One in 4 parents say they cut back their own food consumption to feed their kids: report

Salvation Army survey suggests parents facing 'disproportionate number of challenges' due to cost of living

Image | StatCan-Inflation 20240220

Caption: A shopper browses in a grocery store in Toronto on Friday, Feb. 2, 2024. A Salvation Army survey suggests 50 per cent of Canadians faced food security challenges in the past year. (Cole Burston/The Canadian Press)

One in four parents say they cut back on their own food consumption to ensure their children had enough to eat in the past year, according to the Salvation Army.
The numbers are in the non-profit's annual report on poverty in Canada, which was released Thursday. The report states that parents are experiencing a "disproportionate number of challenges" related to the cost of living, specifically when it comes to grocery bills.
"The reality is that many Canadians continue to have trouble meeting their daily basic needs for themselves and, much more importantly, for their children and their family members," said John Murray, a spokesperson for the Salvation Army.
"And that, for us as an organization, signals a deep, deep crisis for us in the country."
Of the parents surveyed, 24 per cent said they reduced their food consumption to keep their kids fed in the past year. Of those parents, 90 per cent said they reduced their grocery bills to put money toward other financial obligations, 86 per cent said they've started buying less nutritious food because it's cheaper, and 84 per cent reported skipping meals entirely.
While half of all those surveyed said they've experienced "food related challenges," a higher proportion of parents — 58 per cent — reported the same.
Food Banks Canada recently reported more than two million visits to Canadian food banks in March of this year alone — a six per cent jump over the previous year and a 90 per cent increase since 2019.
The Salvation Army reported Thursday that there's been an increase in first time food-bank users over the past year.

Image | Salvation Army food bank

Caption: Staff and volunteers at the Salvation Army food bank in Sydney prepare for the Christmas distribution. In Cape Breton, food bank usage is up 50 per cent over last year. (Holly Conners/CBC)

Fifty-eight per cent of those who accessed the organization's food banks in the past year were doing so for the first time, compared to 43 per cent in the previous year.
But the Salvation Army report also indicates that overall concerns about food affordability and inflation have eased since last year.
Thirty-six per cent listed inflation as their top challenge in 2024, down from 47 per cent in 2023. Food affordability was listed as the number one issue for 33 per cent of those surveyed, down from 39 per cent in 2023.
Canada's inflation rate fell to 1.6 per cent in September after peaking at 8.1 per cent in June of 2022.

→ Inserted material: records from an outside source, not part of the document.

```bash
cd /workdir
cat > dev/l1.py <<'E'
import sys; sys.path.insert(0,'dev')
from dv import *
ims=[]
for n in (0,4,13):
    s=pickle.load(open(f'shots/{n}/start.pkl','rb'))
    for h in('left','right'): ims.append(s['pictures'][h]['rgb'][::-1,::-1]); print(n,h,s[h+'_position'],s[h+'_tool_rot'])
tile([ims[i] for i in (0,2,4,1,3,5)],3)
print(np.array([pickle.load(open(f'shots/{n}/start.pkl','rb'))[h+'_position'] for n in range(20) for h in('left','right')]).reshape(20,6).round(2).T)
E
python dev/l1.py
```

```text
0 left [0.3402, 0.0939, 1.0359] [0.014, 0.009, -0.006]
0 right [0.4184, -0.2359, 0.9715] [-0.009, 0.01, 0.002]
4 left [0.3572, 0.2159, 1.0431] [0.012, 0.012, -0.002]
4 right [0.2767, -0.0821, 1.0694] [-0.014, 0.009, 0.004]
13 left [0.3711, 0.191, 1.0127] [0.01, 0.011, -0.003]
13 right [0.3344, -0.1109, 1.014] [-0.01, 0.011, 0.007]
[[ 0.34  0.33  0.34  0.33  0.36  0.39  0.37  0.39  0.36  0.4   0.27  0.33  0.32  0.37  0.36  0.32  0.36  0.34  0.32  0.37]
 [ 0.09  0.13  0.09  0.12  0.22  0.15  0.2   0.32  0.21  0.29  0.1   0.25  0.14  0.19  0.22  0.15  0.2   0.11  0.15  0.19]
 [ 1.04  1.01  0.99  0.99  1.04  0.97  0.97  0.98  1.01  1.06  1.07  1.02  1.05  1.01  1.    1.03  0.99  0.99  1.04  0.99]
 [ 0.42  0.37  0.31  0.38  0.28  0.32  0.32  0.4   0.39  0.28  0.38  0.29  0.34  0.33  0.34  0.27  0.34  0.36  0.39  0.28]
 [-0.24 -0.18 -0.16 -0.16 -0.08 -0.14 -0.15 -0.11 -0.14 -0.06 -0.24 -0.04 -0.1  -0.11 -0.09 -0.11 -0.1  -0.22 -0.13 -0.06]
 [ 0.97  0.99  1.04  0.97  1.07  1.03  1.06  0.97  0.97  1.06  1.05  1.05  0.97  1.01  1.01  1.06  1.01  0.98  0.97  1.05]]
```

Health care tops list of concerns

More Canadians appear to be worried about health care and homelessness in 2024, with 59 and 44 per cent listing those as their top concerns respectively.
Murray said food insecurity and health care are "deeply interconnected."
"I don't think it should be any surprise to us when you consider an individual in that kind of living, in that kind of environment — they experience emotional stress, mental health stress, physical stress — and that is a vicious cycle that just continues to go around," he said.
"These are impossible choices that people are having to make every single day. So it does impact people's health."
The Conservative Party released a statement Thursday blaming Prime Minister Justin Trudeau's Liberal government for the food insecurity highlighted in the report.
"It wasn't like this before Justin Trudeau and it won't be like this after he's gone," the statement says.
A spokesperson for Minister of Families, Children and Social Development Jenna Sudds said the Conservatives are using the report to "divide and exploit people's real insecurities" for political gain and would cut programs meant to help people.
"The reality is these cuts won't restore affordability and they won't leave Canadians better off," Geneviève Lemaire, Sudds' press secretary, said in an email.
NDP agriculture critic Alistair MacGregor accused both Liberal and Conservative governments of failing to address food security issues.
"This is what corporate greed and years of Liberal and Conservative corporate deference to grocery CEOs have led us to," MacGregor said in a post on social media.